In the Figure, a transparent monomeric bc1 complex (abstracted from the chicken mitochondrial complex, 1bcc, appropriately scaled, and viewed down the vertical axis with respect to the membrane plane) is superimposed on the array taken from Fig. 4B of the Jungas et al. paper, and positioned in the widest gap in the array.
- Assuming that this abstracted complex is a good model for the bacterial monomeric complex, the cross-sectional area in the membrane-spanning region of cyt b would barely fit between the outer diffraction map contours, and only if the anchoring helices of ISP and cyt c1 could be accommodated in more open slots, for example the openings of the two opposing "C"s.
- Although the gap might possibly accommodate the bc1 complex monomer, the projection map provides no evidence for such an occupancy, since it shows too little material in the gap.
- It is not clear how the contours derived from optical analysis of negatively stained images relate to protein volume in the membrane, but the models all have the LH1 helices more or less vertical, with a fairly uniform diameter for the resulting cylinder.
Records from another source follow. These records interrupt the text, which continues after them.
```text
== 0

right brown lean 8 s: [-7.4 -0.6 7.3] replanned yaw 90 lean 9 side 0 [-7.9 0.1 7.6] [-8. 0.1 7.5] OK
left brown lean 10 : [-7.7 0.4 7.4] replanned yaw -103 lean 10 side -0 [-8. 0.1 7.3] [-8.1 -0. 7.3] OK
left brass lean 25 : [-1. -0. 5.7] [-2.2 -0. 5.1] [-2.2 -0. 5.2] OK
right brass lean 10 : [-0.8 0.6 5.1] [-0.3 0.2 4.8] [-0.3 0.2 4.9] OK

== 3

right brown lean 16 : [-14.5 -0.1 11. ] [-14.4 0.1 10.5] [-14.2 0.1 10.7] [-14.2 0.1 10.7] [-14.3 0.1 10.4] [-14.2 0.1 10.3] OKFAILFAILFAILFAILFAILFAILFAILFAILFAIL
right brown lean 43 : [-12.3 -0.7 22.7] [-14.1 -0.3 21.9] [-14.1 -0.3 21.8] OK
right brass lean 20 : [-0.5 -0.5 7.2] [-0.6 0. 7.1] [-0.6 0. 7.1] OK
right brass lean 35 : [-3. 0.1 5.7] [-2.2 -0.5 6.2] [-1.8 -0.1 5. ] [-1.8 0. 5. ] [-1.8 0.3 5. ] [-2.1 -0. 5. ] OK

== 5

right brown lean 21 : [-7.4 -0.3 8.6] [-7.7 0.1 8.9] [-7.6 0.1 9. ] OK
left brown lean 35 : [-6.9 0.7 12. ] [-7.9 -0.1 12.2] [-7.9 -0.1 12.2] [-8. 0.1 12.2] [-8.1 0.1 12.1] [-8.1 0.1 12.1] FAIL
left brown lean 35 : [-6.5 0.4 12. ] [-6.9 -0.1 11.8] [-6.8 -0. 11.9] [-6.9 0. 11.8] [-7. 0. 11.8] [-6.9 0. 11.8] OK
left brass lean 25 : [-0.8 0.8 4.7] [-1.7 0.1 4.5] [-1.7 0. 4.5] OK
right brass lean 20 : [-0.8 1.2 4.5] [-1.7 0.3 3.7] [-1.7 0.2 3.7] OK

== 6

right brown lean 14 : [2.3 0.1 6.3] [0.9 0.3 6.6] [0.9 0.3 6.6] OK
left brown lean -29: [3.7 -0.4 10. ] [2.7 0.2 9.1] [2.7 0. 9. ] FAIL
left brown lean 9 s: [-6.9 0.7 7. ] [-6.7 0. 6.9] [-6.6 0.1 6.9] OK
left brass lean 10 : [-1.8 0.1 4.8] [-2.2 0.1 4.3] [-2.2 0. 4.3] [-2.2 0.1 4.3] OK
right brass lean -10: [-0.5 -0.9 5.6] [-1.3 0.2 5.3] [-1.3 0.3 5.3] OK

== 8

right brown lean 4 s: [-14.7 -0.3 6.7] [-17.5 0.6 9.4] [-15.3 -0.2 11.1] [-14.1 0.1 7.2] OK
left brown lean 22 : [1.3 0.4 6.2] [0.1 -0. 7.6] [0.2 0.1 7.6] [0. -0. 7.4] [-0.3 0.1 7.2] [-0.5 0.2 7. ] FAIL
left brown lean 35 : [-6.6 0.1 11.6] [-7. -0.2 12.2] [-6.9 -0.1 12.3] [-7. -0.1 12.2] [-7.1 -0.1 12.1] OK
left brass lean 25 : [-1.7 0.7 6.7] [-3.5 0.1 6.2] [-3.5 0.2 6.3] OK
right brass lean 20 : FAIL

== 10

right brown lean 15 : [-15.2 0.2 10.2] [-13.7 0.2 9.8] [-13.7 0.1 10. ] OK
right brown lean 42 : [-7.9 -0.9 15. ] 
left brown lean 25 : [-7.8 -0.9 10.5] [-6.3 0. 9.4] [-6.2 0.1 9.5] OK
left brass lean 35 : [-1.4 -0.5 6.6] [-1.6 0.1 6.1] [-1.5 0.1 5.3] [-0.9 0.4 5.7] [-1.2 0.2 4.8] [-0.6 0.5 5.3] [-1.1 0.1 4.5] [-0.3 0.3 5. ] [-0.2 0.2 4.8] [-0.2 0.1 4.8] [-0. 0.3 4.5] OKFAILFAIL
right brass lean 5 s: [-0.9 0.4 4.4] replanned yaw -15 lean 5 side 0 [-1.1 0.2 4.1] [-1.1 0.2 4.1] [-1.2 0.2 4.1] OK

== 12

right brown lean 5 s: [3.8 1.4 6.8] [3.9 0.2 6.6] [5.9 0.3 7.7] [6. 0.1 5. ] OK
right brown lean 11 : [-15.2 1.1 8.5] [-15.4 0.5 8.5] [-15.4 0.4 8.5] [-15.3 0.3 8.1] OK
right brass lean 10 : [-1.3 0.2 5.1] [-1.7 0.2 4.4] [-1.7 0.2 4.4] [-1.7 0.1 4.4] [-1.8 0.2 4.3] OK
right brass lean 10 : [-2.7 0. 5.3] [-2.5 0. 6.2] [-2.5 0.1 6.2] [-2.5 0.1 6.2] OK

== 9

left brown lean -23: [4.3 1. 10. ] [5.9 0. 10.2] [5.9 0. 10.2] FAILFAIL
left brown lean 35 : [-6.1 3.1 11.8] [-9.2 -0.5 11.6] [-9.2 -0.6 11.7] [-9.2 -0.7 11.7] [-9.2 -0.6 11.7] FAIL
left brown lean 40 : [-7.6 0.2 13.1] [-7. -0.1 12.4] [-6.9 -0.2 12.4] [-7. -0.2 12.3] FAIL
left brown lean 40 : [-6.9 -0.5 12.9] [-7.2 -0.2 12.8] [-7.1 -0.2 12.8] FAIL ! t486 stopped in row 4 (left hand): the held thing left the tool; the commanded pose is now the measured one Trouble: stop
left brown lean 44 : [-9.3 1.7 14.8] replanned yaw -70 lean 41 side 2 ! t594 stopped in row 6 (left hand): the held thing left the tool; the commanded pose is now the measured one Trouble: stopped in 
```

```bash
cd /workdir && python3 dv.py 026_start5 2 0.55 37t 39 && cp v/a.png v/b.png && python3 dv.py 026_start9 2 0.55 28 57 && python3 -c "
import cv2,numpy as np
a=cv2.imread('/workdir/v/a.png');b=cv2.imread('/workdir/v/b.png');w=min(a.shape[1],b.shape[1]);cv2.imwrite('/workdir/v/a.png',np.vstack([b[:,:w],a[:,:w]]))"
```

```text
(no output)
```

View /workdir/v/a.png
Presumably there are protein contacts between the elements of the array; if so, the contours underestimate the volume.
- Whatever the orientation, positioning of a bc1 complex monomer as shown in the Fig. would lead to a marked asymmetry with respect to distances between the Qo site, where QH2 is oxidized in cyt b, and each of the reaction center QB sites where QH2 is generated, since one of these would be on the wrong side of the RC/LH1 dimer.
- The kinetics of turnover of the high potential chain following flash activation are the same in pufX- strains (in which the RC/LH1 dimer is not seen) as in wild type. It seems unlikely that the interactions necessary to form a supercomplex would have the same tight association expected if the interface was so dramatically altered.